How child sexual abuse is constructed and defined is critical to how the perpetrator, victim and survivor, and context of abuse are presented and responded to. Discourses about, understandings of, and responses to child sexual abuse have shifted in a variety of ways over time. For example, legal definitions of offences have determined whether or not certain manifestations of child sexual abuse have been recognised as a criminal offence. Similarly, how perpetrators of child sexual abuse are labelled has implications for both the perpetrator and the victim and survivor. For example, ‘sexual misconduct’ in the education sector has been described as blurring the boundaries between immorality and criminality and between harm to others and reputational damage (Bingham et al., 2016). This has meant that child protection implications have not always been recognised because the term ‘misconduct’ can disguise sexual abuse. The shift in language from ‘child prostitution’ to child sexual exploitation also represented a significant change in understanding – although there is an ongoing debate about whether or not the separation of child sexual exploitation from child sexual abuse is a valid and useful distinction.

Discourses about child sexual abuse have been shown to be in a continuous state of change and evolution. In some interpretations, they have been described as moving from societal denial of the existence of abuse to recognition and acceptance that child sexual abuse manifests in various forms (Kempe, 1978). Others have defined this as ‘cycles of discovery and suppression’ in which new findings about child sexual abuse are met with significant resistance (Olafson, Corwin and Summit, 1993). Child sexual abuse has also been described as ‘strikingly unusual for being repeatedly “discovered”, discredited, re-established and discredited over time’ (Nelson, 2016, p.91).
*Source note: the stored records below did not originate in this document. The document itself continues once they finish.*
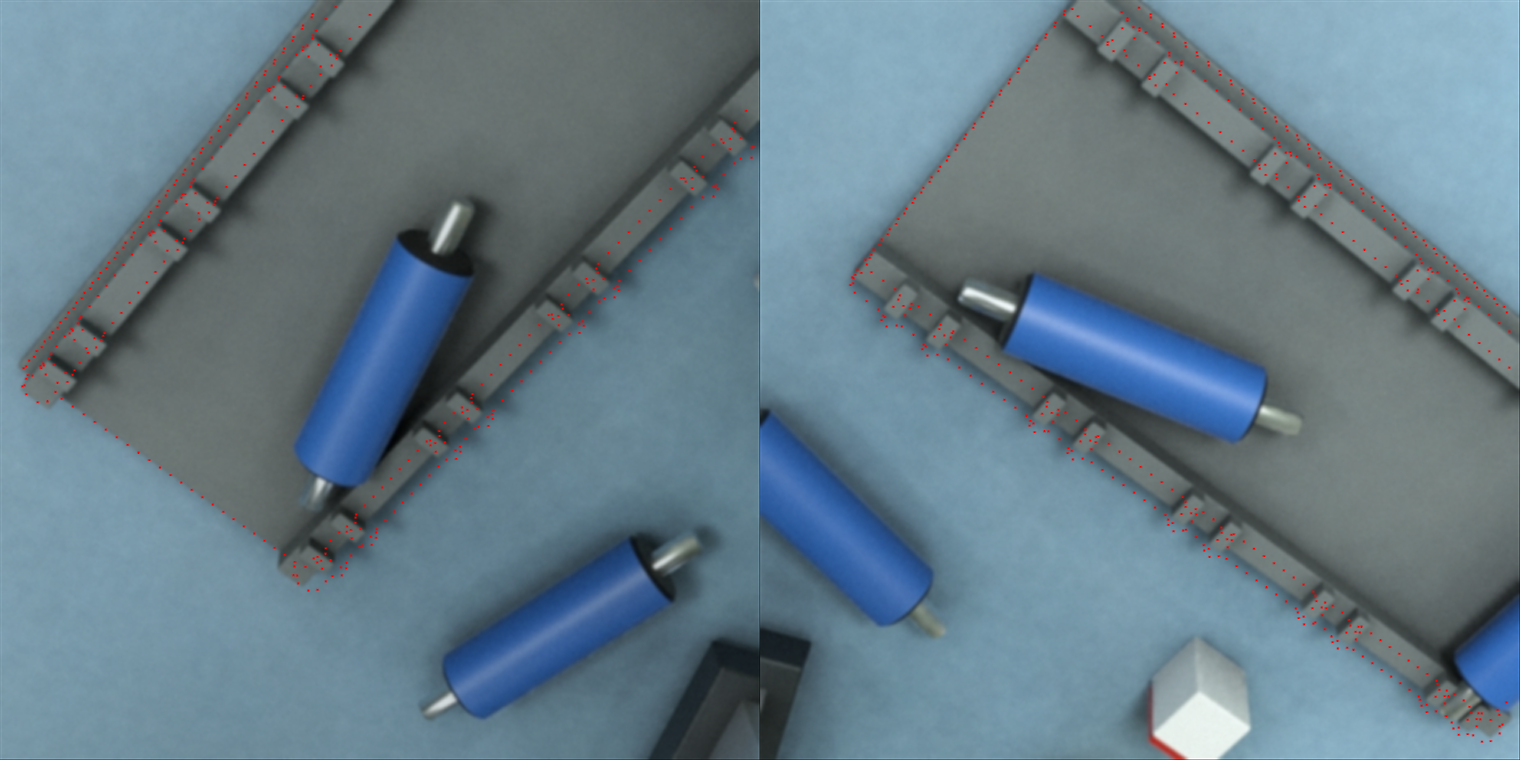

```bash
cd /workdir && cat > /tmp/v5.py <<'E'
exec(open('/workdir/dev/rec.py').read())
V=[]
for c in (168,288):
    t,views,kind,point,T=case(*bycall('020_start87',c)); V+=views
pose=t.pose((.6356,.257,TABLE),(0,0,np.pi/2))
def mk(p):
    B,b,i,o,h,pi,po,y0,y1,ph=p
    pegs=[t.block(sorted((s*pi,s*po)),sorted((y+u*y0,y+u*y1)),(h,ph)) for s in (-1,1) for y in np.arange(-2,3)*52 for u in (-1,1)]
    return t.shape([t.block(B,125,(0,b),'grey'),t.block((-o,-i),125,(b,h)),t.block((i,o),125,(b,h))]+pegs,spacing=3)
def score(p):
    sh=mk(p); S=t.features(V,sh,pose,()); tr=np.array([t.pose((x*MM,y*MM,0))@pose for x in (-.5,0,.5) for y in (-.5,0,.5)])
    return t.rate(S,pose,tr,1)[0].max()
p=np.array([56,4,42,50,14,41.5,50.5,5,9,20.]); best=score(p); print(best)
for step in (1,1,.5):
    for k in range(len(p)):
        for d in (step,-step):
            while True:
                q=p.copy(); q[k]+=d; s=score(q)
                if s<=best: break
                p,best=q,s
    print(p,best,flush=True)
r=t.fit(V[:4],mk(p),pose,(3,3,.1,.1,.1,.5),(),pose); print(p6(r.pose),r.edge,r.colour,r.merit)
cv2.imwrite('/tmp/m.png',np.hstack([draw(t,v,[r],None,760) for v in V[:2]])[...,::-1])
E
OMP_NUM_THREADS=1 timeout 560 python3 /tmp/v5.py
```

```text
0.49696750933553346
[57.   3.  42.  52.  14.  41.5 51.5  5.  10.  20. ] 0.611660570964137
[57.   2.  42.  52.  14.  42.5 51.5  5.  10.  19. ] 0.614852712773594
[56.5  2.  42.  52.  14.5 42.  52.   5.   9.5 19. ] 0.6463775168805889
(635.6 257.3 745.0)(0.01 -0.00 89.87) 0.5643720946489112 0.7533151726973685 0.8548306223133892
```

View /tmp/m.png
Some discourses about child sexual abuse are cyclical in nature; others are more linear, while others still are tied to particular moments in time. Yet there are key points of change, often catalysed by specific events. A notable example is the Cleveland Inquiry of 1987. This Inquiry into the sexual abuse of 121 children – and the means by which they were medically diagnosed as having experienced sexual abuse – is widely described as a ‘watershed’ moment. It had a significant impact on legislation and policy about child sexual abuse and both created and amplified a number of discourses about it. Further shifts could be seen in response to other high-profile cases such as the child murders of Sarah Payne and Holly Wells and Jessica Chapman. These cases led to shifts that focused particularly on the characterisation and management of perpetrators.

The literature identified five key institutional arenas where debates have occured in relation to child sexual abuse. These debates have had implications for the institutional responses to child sexual abuse. The five arenas are shown in Figure 1 below.

Figure 1: Five key institutional arenas

Legal Arena Government Policy Arena Clinical Arena Social Work Arena Media Arena
This is one of the most prominent fields in which discourses about child sexual abuse have circulated. Substantial changes in the law on sexual offenses have seen the definition and redefinition of multiple offences relevant to child sexual abuse. Concepts of childhood and children's rights are key to this. There has been a raft of government policies relating to child sexual abuse from the 1940s to 2017. Inquiries and high-profile cases of abuse have often led to the development of government policy regarding child sexual abuse. The Cleveland case is a particularly pertinent example of this. In the health disciplines, approaches to perpetrators have been influenced by medicalised models of deviancy and pathology. The Cleveland case had a significant impact on the role of paediatricians and medical evidence in sexual abuse cases.  The area of child protection has undergone extensive shifts. Events which have received high-profile media attention have been linked to changing policy and practice. Tensions between keeping families together and listening to children are evident, as are those between empowerment and protection. The media has been a vehicle for conveying a number of key discourses about child sexual abuse, such as 'stranger-danger' and 'paedophile'.